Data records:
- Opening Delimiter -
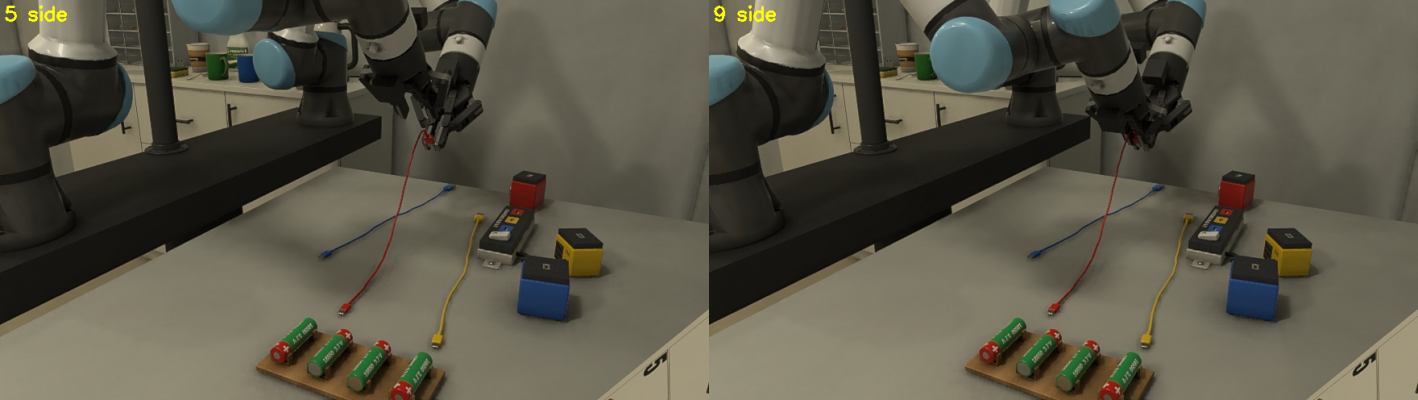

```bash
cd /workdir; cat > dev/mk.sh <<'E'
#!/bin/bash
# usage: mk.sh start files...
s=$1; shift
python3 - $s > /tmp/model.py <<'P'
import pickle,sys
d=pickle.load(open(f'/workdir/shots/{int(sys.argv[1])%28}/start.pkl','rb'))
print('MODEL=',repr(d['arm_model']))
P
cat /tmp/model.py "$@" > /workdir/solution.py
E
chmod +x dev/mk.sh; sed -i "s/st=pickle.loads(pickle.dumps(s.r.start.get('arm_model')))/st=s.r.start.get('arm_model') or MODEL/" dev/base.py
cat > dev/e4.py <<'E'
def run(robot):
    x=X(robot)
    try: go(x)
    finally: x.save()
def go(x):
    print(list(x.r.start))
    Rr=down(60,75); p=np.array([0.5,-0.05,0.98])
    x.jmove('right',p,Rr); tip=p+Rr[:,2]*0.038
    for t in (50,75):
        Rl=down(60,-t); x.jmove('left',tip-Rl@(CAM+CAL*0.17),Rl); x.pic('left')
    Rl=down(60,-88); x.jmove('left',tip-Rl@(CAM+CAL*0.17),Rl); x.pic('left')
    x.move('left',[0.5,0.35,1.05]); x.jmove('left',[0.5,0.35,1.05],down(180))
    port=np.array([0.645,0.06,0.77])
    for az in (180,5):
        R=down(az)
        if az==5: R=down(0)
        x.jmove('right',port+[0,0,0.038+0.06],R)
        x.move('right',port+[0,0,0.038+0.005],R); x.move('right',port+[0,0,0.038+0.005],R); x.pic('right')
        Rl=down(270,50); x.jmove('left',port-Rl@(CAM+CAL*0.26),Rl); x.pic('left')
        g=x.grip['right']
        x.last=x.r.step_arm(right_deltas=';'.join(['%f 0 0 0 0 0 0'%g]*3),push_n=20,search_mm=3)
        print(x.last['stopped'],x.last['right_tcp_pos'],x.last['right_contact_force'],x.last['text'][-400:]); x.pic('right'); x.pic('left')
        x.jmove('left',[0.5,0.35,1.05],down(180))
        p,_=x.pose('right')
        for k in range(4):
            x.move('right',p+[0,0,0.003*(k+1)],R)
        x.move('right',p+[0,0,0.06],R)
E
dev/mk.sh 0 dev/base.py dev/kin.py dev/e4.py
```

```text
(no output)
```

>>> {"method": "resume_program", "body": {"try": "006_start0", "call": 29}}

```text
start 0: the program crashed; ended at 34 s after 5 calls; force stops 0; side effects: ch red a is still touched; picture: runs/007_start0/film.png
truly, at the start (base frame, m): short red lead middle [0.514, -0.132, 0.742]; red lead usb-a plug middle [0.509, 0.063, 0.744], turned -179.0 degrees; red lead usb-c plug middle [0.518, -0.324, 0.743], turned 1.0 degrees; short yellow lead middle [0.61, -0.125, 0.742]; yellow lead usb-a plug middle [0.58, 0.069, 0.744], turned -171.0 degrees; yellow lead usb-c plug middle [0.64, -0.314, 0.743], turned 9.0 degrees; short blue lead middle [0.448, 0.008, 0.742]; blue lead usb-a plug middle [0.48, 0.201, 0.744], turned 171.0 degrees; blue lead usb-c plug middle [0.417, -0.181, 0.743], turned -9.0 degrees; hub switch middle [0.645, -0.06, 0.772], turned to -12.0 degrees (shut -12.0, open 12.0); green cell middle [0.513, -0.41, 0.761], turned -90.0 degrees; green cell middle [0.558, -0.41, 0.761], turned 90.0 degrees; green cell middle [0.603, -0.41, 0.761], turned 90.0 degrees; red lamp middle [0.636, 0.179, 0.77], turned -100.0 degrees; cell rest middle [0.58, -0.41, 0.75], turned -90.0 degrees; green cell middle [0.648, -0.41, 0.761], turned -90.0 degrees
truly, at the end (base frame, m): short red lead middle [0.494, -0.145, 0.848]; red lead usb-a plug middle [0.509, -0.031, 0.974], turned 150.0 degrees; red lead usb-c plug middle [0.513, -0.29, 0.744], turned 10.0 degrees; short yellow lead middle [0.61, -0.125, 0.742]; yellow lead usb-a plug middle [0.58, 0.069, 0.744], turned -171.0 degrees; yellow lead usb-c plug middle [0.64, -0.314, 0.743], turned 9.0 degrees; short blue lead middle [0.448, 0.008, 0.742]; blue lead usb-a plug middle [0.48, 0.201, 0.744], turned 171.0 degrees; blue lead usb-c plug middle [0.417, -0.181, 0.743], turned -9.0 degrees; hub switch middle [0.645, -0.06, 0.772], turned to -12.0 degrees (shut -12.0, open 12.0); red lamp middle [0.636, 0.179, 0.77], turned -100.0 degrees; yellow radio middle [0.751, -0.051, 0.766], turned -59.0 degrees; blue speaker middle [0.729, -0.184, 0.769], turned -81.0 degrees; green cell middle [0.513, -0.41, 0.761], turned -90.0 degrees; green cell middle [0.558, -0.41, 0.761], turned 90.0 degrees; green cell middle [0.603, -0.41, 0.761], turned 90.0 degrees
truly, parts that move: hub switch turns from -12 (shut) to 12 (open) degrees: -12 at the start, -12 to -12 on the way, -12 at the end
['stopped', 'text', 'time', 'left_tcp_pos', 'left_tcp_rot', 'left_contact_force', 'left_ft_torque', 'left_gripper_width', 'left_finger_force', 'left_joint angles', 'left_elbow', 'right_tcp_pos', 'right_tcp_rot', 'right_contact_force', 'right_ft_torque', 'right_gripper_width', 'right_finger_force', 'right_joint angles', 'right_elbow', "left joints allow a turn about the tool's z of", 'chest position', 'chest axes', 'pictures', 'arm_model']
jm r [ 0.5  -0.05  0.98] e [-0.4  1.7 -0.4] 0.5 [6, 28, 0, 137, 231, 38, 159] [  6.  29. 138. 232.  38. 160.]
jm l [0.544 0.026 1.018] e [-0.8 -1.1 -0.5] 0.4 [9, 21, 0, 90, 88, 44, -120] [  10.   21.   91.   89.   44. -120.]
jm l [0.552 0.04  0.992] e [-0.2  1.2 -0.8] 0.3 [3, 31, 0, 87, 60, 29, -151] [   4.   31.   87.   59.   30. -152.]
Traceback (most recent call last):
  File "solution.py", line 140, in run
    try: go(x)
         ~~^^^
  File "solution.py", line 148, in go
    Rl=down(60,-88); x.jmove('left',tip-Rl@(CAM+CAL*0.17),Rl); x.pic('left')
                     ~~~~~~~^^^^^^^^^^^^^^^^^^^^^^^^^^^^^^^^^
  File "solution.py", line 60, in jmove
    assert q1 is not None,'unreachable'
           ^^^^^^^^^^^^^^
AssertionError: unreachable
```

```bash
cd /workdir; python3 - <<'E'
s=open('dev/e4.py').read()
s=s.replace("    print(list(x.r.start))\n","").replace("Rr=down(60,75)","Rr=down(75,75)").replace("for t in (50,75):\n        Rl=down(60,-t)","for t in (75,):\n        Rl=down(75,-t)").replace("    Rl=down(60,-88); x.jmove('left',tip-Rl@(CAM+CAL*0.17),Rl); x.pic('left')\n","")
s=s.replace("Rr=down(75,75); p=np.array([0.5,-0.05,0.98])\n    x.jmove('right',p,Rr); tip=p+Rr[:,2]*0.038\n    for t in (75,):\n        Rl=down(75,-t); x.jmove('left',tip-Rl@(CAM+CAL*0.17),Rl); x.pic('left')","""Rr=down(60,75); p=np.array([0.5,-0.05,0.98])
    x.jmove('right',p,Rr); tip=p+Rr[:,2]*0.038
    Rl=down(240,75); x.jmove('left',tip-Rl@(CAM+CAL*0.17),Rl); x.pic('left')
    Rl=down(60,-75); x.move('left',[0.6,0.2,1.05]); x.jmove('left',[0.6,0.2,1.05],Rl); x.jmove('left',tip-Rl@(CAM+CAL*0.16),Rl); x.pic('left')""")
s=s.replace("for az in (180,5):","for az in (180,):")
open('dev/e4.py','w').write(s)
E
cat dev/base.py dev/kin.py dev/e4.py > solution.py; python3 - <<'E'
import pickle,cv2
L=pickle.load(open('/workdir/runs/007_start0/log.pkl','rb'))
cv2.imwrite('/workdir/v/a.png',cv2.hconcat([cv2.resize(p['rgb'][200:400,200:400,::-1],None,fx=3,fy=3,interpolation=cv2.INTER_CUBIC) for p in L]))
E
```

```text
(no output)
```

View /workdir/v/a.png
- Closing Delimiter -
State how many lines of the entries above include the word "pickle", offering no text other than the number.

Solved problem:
5